マイクロソフト(ダレン・ヒューストン社長)は、エンタープライズサービスの事業体制を強化する。同社では、「『オファリング』によるサービスの提供」「基幹システム向けサービスの提供」「パートナー連携の強化」「製品品質・機能の向上」の4つを掲げ、展開していく。同社では事業部門の人員を現在の300人から今後3年間で、500人に増強する。

 樋口泰行代表取締役兼COO兼ゼネラルビジネス担当は「BtoCから始まり、法人のソリューションビジネスを推進してきたが、『サービス』をカギに今後も投資をしていきたい」と話した。

 オファリングでは、顧客や市場で成果をあげたサービスをもとに開発し、提供する。ITの戦略を顧客とともに策定していく「ITアーキテクチャ&プランニング」から始まり、デスクトップソリューションやセキュリティを含んだ「コア インフラストラクチャ」やDynamics(ダイナミクス)などアプリケーション群の展開のノウハウをパッケージ化した「ビジネスアプリケーション」さらに「業種特化ソリューション」や、保守・運用、サポートを担う「サポート&ヘルス」など、7本のサービスラインで構成する。「オファリングはすべて日本で構築するだけではなく海外の事例も積極的に取り入れ、適時日本語化してビジネス形態にあわせて提案していく予定」(平野拓也・執行役常務エンタープライズサービス担当)だ。

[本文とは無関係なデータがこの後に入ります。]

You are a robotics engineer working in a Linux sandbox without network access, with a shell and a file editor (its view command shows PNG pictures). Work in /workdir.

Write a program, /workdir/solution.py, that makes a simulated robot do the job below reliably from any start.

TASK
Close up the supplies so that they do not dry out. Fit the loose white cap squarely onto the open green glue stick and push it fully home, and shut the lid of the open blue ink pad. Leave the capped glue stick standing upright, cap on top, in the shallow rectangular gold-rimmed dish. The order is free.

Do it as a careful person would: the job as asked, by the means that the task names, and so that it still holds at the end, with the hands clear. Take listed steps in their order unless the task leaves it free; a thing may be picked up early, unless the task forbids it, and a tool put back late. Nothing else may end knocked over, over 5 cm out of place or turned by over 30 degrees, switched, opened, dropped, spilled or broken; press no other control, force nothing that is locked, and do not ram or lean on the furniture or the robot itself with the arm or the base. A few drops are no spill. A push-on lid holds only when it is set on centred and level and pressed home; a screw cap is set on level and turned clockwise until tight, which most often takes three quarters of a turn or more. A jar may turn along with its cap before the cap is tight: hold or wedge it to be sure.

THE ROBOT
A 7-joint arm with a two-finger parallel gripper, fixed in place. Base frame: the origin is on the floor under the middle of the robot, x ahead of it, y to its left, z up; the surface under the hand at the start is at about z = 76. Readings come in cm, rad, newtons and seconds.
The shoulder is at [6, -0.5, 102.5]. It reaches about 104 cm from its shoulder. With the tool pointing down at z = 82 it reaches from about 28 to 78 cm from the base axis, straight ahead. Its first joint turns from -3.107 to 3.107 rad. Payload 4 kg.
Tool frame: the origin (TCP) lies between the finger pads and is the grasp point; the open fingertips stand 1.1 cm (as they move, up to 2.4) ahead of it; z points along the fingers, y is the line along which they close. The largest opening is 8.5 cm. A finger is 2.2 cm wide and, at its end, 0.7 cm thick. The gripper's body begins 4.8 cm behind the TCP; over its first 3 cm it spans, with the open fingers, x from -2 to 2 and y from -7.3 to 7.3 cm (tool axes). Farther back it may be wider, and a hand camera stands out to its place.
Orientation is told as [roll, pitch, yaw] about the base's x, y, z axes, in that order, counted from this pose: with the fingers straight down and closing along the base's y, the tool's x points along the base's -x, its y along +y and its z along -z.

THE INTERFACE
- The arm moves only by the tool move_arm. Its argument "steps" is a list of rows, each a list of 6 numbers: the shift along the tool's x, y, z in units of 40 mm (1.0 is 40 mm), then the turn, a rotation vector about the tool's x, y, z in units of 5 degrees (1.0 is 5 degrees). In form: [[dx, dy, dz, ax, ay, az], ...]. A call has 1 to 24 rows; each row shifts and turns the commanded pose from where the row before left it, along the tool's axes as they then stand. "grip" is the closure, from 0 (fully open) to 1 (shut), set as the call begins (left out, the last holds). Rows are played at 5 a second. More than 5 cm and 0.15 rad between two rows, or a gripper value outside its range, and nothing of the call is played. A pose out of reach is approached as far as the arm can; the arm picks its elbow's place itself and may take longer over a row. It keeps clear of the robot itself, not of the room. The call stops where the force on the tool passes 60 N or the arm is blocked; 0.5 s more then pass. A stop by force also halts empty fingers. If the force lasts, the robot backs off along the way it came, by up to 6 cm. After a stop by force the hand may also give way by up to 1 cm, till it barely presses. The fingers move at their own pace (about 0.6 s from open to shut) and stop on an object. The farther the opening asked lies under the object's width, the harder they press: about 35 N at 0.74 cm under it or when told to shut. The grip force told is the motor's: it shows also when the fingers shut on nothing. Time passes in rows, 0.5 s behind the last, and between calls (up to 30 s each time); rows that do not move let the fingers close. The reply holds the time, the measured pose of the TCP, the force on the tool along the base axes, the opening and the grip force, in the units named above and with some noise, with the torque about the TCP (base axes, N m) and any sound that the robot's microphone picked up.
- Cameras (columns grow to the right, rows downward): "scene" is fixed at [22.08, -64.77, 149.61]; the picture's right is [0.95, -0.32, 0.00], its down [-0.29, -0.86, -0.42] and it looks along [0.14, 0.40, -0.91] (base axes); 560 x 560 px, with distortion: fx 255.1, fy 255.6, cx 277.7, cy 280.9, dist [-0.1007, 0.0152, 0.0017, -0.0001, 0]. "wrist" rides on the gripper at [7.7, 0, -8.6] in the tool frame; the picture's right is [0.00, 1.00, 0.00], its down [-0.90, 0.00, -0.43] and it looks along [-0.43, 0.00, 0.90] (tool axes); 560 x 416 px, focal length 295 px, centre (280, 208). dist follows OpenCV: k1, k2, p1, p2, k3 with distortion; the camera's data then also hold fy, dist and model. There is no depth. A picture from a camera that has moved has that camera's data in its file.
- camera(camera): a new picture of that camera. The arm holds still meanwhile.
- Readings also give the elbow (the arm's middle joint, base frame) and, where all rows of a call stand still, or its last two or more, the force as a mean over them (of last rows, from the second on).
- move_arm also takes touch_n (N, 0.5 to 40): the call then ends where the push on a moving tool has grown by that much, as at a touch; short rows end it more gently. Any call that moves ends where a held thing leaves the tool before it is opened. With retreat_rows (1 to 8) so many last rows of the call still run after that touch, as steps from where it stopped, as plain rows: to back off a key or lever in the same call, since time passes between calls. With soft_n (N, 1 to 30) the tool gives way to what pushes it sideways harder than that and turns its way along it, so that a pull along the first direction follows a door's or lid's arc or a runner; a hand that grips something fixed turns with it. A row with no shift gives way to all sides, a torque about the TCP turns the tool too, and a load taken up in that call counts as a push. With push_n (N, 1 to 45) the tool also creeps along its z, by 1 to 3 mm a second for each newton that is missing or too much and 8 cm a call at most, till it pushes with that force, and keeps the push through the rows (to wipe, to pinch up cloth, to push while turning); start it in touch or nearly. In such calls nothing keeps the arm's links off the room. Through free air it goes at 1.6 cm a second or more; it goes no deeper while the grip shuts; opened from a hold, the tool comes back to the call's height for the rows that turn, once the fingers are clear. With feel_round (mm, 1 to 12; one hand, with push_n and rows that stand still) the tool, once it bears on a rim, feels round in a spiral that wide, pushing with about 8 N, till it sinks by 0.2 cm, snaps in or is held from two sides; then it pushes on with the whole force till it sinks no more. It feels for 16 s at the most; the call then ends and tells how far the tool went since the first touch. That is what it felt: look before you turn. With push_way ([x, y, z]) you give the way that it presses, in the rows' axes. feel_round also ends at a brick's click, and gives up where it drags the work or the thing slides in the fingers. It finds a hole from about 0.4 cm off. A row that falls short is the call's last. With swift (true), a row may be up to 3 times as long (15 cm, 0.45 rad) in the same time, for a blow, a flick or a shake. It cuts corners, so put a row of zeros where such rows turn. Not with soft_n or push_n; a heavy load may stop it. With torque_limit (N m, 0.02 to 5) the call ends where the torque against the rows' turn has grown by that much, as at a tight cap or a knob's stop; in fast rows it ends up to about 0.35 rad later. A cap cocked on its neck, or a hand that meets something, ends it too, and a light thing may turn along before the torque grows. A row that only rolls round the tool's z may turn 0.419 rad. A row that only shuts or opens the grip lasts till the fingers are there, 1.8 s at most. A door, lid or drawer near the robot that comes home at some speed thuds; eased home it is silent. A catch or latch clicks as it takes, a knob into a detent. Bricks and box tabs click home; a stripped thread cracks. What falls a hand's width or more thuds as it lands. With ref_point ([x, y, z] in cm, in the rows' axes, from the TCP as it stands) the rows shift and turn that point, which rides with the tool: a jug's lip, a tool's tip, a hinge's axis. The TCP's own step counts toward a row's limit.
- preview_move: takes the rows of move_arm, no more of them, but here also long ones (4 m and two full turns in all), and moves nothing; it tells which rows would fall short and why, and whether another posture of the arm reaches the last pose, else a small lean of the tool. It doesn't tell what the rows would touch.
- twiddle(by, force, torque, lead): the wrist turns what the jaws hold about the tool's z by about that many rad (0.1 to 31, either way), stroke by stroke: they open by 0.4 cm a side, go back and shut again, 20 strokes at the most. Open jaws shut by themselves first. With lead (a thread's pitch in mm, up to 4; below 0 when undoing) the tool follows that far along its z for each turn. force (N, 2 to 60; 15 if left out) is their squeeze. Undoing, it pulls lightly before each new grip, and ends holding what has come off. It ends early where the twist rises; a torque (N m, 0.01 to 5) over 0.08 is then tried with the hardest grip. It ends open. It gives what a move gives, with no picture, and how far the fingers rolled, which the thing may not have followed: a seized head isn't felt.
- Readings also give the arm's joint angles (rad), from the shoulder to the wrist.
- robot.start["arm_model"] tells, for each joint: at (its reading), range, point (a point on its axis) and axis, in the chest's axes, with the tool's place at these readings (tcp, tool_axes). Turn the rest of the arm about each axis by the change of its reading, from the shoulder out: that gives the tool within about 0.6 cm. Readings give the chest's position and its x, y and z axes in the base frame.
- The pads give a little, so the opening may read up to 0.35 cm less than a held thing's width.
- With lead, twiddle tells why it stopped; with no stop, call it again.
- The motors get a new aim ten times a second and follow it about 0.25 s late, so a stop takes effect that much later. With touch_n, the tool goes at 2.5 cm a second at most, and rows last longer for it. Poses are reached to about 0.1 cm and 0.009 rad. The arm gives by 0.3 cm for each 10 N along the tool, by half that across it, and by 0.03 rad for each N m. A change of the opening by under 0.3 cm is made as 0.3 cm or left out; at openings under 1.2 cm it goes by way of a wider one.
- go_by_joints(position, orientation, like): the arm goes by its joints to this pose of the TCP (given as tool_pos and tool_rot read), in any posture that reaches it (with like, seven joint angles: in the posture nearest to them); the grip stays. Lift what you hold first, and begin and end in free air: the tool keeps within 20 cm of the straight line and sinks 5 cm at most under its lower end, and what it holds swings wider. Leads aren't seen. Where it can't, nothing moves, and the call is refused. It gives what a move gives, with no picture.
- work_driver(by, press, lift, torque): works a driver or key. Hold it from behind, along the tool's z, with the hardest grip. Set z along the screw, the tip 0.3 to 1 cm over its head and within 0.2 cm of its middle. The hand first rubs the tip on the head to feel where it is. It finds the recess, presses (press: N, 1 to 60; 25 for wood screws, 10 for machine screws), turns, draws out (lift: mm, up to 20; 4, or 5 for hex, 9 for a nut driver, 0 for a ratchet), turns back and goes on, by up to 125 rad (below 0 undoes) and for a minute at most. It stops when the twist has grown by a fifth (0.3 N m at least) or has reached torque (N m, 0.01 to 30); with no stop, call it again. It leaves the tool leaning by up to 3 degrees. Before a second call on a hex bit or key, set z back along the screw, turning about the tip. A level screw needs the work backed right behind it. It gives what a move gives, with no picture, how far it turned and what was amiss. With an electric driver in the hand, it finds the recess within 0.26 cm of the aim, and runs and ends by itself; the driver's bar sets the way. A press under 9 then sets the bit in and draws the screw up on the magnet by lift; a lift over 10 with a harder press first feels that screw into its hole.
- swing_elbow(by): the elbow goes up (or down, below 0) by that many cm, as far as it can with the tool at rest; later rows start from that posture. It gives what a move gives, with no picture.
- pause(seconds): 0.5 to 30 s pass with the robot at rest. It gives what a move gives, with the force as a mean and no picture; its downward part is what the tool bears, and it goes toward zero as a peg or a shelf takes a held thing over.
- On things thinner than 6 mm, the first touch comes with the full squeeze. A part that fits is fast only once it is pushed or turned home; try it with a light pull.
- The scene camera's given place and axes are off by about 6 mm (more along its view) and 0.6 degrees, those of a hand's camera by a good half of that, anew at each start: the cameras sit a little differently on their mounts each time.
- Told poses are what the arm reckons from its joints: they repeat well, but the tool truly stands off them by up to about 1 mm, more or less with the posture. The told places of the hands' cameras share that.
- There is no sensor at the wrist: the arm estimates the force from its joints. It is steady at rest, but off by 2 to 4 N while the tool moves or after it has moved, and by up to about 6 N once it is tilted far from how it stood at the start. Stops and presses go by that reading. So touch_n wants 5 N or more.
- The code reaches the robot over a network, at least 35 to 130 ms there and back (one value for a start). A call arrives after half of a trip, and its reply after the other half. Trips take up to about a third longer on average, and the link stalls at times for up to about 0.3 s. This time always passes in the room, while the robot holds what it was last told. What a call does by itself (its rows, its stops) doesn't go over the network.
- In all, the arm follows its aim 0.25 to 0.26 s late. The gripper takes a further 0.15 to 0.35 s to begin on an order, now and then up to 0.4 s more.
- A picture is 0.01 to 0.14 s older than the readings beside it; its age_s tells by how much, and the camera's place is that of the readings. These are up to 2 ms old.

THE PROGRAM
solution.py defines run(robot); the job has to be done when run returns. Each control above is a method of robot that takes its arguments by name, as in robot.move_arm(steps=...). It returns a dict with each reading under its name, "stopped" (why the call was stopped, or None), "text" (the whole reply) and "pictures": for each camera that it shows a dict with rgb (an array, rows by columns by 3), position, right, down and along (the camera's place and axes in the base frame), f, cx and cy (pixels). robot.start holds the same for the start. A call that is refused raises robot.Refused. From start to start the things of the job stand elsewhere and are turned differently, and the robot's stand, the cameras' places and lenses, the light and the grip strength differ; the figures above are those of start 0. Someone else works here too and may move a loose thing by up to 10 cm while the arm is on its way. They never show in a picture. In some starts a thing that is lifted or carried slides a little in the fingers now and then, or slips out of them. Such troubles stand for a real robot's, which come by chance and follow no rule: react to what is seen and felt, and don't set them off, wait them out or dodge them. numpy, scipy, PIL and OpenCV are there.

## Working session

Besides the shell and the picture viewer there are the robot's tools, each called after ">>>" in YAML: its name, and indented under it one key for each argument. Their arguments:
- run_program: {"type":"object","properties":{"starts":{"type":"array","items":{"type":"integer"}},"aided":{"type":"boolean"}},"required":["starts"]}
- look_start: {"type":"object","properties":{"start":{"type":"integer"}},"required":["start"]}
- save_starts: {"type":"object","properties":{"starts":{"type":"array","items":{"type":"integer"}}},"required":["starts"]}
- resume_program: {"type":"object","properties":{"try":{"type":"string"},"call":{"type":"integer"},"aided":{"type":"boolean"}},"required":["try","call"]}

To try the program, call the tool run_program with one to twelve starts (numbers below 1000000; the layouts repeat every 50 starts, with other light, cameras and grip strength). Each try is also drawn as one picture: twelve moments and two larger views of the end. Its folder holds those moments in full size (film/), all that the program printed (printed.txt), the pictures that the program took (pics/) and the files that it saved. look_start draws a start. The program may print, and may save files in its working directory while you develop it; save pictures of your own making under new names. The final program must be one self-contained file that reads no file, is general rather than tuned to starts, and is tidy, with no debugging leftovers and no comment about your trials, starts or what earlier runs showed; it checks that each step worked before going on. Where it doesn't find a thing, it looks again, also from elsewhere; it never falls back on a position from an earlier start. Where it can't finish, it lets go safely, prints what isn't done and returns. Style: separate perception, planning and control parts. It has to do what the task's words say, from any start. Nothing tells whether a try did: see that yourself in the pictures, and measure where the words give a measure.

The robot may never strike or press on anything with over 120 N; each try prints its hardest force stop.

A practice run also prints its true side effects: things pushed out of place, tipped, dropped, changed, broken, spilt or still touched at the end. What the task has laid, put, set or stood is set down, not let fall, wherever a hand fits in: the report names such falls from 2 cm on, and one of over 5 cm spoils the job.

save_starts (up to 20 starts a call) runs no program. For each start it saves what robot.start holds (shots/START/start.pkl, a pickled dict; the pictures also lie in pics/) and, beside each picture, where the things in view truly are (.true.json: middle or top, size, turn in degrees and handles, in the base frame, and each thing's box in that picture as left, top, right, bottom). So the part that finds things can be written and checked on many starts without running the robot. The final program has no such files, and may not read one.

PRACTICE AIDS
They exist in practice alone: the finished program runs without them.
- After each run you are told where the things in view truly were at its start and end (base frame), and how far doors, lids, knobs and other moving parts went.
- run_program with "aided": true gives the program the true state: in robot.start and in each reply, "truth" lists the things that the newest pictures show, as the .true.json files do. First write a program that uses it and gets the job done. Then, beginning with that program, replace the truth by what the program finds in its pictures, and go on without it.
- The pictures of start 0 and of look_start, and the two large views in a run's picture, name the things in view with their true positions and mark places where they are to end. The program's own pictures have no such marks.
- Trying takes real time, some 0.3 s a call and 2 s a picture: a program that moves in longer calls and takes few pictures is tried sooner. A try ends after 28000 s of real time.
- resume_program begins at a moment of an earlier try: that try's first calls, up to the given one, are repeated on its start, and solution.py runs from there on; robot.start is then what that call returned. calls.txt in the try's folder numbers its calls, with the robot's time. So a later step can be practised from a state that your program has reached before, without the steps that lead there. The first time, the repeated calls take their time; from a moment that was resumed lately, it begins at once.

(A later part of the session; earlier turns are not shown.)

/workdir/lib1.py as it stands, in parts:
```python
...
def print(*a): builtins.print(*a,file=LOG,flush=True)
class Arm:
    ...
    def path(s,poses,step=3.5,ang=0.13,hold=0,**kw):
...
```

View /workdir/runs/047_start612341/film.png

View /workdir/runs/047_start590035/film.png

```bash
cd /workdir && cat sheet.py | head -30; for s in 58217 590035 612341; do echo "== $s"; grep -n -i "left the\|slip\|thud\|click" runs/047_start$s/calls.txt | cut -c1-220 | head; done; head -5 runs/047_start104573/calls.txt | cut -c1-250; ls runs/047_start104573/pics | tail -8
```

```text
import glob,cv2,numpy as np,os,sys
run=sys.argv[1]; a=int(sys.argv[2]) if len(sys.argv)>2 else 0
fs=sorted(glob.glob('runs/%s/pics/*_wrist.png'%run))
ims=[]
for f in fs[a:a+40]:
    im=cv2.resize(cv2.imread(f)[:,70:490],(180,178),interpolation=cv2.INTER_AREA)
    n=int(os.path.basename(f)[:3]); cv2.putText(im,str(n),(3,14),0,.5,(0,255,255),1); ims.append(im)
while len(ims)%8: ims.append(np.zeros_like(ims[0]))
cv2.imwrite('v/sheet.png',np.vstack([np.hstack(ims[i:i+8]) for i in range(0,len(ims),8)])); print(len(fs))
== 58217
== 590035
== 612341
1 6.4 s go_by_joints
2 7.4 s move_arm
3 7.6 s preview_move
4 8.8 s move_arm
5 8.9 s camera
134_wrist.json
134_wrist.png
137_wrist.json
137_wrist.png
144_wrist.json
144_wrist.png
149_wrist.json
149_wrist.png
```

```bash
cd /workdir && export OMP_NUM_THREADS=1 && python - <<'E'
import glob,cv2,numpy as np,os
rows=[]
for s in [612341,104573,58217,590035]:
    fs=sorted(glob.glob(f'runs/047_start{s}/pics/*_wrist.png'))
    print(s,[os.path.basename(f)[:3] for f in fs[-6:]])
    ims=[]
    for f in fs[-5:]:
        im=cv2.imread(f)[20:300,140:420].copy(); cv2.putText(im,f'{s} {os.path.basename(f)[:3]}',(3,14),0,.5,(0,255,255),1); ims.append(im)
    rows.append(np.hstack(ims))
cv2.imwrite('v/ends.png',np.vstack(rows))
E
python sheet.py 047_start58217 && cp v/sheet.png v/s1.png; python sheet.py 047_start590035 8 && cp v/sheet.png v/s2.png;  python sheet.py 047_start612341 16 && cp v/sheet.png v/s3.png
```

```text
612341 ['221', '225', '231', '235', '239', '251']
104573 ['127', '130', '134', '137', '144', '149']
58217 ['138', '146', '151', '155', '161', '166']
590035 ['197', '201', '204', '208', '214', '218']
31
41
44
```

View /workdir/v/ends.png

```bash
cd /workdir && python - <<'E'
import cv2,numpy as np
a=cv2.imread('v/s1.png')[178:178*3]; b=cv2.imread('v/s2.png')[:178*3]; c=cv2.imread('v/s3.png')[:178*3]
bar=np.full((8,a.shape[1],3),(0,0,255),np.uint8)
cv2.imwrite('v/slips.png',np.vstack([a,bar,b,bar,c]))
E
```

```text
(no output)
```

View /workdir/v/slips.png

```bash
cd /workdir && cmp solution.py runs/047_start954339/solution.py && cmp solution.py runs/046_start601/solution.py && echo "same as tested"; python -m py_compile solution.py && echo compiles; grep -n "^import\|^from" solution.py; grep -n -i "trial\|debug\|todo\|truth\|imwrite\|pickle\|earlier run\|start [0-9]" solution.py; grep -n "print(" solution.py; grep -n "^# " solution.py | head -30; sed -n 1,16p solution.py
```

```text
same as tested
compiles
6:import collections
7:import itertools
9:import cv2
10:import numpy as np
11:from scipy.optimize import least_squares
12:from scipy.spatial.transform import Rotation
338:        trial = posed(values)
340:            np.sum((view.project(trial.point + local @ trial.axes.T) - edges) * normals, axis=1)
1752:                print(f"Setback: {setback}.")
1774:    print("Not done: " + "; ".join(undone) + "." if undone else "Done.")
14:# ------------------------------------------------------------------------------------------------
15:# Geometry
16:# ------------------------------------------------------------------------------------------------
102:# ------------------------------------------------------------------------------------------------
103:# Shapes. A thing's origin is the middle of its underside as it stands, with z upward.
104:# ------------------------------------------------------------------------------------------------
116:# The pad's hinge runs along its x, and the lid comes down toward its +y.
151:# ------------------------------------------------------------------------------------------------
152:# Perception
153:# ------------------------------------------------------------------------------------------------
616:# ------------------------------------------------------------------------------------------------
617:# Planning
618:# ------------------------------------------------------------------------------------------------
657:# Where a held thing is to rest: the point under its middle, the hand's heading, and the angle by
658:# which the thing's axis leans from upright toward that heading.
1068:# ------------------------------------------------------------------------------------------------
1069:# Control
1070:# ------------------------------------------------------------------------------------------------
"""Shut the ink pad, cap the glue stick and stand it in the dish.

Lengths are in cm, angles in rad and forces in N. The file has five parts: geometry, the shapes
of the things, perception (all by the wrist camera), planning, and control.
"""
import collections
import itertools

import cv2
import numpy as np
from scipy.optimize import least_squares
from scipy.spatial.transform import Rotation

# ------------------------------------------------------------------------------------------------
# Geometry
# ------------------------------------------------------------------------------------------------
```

今年度(08年6月期)までに具体的はオファリングを10個リリースする計画。

 また、同社の製品を使い、ミッションクリティカルな基幹システムが金融、製造など各方面で導入されるようになったことから、要件定義、基本設計、詳細設計、開発、テスト、運用の各フェーズにおいて、必要なサービスをマイクロソフトコンサルタントサービス、プレミアサポートサービスの両部隊で一貫してサポートする。米国本社の製品開発部とも連携して顧客の要望に対して迅速に対応できる体制を作るほか、パートナーにマイクロソフトがもつノウハウを提供、技術移転を主導で進めていくことで、協業関係を強化しながら展開していく。

 さらに早期導入プログラムを推進して顧客やパートナーから情報を収集、製品品質の向上に生かすだけでなく、導入の仕方でのノウハウとしてフィードバックしたいとしている。